L’utopie a la peau dure

« Très souvent, nous ne sommes pas d'accord. Et très souvent, on s’engueule sur plein de sujets » amorce d’emblée Ariella, habitante juive israélienne du village et élue au comité local. « Mais on s’engage toujours à trouver une solution qui convienne à tout le monde ». Professeure de psychologie sociale à l'université, Ariella vit à Neve Shalom - Wahat as Salam depuis quarante-cinq ans, et continue, indéboulonnable, de croire à la paix.

Jamais pourtant l’utopie n’avait paru si fragile. Dans un pays où le Premier ministre Benjamin Netanyahu, poursuivi par la Cour Pénale internationale pour « crime contre l’humanité », prône l'expulsion des Arabes « déloyaux » d'Israël, le simple fait que Neve Shalom - Wahat as Salam tienne encore debout relève du miracle. « C'est la période la plus dangereuse de l'histoire d'Israël et du conflit israélo-palestinien » précise Samah, Palestinienne de 48 ans, installée au village avec son mari et ses trois enfants depuis vingt-cinq ans. C’est aussi une période où la paix ne récolte pas franchement les vivats : « L’opinion publique en Israël ne nous porte pas dans son cœur. Il y a quelques années, je n’aurais jamais cru qu’on puisse en vouloir à des militants pour la paix. Mais depuis la guerre, le mot “paix” est devenu une insulte. C'est comme si vous étiez contre Israël. Si vous êtes pour la paix, vous êtes un terroriste, vous êtes antisémite, vous êtes extrémiste. » explique-t-elle. 

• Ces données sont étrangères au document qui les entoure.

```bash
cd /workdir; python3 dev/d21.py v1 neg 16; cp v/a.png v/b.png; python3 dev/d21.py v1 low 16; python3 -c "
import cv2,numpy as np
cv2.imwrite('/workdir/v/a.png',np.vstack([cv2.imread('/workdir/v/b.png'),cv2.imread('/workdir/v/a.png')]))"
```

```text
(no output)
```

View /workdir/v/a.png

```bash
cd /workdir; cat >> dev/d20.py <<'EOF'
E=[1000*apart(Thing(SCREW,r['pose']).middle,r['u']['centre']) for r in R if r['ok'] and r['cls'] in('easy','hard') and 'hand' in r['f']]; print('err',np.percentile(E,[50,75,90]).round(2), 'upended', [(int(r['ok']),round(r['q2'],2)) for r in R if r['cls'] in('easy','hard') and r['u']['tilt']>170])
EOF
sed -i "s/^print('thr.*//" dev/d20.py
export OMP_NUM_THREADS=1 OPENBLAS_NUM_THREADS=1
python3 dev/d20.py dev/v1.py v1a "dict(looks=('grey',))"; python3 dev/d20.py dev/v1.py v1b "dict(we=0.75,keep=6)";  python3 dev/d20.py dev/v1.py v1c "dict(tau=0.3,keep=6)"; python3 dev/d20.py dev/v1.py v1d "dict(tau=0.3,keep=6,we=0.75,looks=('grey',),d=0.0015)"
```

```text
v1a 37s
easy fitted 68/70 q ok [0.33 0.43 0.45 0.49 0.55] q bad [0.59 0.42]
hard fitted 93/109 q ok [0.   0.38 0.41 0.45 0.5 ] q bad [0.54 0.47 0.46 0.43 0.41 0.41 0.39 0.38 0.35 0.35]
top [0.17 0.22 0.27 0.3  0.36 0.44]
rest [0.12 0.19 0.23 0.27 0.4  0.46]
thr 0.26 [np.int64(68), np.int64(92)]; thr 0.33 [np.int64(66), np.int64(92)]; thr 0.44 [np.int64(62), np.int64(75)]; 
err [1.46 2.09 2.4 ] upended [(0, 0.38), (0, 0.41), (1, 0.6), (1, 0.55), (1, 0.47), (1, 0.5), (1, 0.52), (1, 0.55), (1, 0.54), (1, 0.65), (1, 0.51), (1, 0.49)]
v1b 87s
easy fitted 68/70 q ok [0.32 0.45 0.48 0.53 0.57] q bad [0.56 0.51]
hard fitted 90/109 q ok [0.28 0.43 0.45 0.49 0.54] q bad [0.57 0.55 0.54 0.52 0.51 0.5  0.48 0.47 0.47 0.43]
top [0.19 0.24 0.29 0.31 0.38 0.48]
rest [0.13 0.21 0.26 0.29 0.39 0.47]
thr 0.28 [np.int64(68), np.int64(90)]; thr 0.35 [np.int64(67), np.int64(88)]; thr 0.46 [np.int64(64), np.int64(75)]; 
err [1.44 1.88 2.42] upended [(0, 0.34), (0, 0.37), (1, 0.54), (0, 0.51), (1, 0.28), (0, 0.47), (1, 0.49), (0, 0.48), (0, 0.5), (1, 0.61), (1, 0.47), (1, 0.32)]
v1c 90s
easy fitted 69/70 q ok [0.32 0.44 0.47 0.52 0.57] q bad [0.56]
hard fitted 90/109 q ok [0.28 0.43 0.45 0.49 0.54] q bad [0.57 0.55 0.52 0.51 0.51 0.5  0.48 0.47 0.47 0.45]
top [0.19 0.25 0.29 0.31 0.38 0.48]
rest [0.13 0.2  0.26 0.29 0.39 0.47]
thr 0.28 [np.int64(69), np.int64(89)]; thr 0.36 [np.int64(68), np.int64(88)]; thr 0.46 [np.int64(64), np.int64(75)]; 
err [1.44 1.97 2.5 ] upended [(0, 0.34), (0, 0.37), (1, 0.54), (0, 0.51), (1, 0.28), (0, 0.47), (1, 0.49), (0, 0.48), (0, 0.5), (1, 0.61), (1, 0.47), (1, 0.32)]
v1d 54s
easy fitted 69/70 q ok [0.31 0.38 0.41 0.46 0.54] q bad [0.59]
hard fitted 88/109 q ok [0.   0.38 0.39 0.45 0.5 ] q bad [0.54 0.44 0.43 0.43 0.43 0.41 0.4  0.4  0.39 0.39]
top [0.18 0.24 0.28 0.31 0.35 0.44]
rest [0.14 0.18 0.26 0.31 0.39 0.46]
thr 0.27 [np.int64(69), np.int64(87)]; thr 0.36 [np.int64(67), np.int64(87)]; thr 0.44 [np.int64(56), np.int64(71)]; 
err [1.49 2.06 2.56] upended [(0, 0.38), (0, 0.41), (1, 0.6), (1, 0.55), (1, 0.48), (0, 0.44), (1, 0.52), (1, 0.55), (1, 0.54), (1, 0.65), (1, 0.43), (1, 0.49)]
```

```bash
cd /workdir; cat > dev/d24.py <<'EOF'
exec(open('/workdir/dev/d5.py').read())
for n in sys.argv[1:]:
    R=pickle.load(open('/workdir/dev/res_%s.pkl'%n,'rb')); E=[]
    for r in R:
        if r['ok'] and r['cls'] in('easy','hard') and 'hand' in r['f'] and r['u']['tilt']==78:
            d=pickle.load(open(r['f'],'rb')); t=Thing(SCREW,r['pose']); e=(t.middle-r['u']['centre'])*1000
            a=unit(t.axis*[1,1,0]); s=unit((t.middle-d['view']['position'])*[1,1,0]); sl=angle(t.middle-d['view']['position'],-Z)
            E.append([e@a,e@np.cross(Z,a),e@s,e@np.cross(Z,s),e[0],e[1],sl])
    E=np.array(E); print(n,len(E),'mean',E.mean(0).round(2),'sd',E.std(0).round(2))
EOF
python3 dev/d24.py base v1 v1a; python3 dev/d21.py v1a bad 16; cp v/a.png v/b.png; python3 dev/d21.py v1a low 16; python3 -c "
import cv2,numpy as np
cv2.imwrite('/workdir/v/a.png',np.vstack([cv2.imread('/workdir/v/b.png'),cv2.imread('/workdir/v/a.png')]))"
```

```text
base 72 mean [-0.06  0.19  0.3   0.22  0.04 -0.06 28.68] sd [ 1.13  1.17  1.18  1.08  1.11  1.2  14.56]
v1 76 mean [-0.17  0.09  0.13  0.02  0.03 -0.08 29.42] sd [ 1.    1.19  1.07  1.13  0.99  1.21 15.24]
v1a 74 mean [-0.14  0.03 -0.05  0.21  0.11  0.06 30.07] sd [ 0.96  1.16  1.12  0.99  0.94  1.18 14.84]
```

Rester fidèle à la paix, quand l’air est saturé de slogans guerriers et que les voix dominantes scandent partout qu’il faut vaincre à tout prix, c’est accepter d’être pris pour un dérangé. Ariella, qui enseigne au nord de Tel-Aviv, en sourit presque : « Nos amis et nos proches pensent que nous sommes fous de choisir de continuer à vivre ensemble. Mais s'il existe une solution, elle doit tenir compte des besoins des deux nations. Et je pense que nous sommes sur la bonne voie, même si les autres pensent qu’on a perdu la tête. » 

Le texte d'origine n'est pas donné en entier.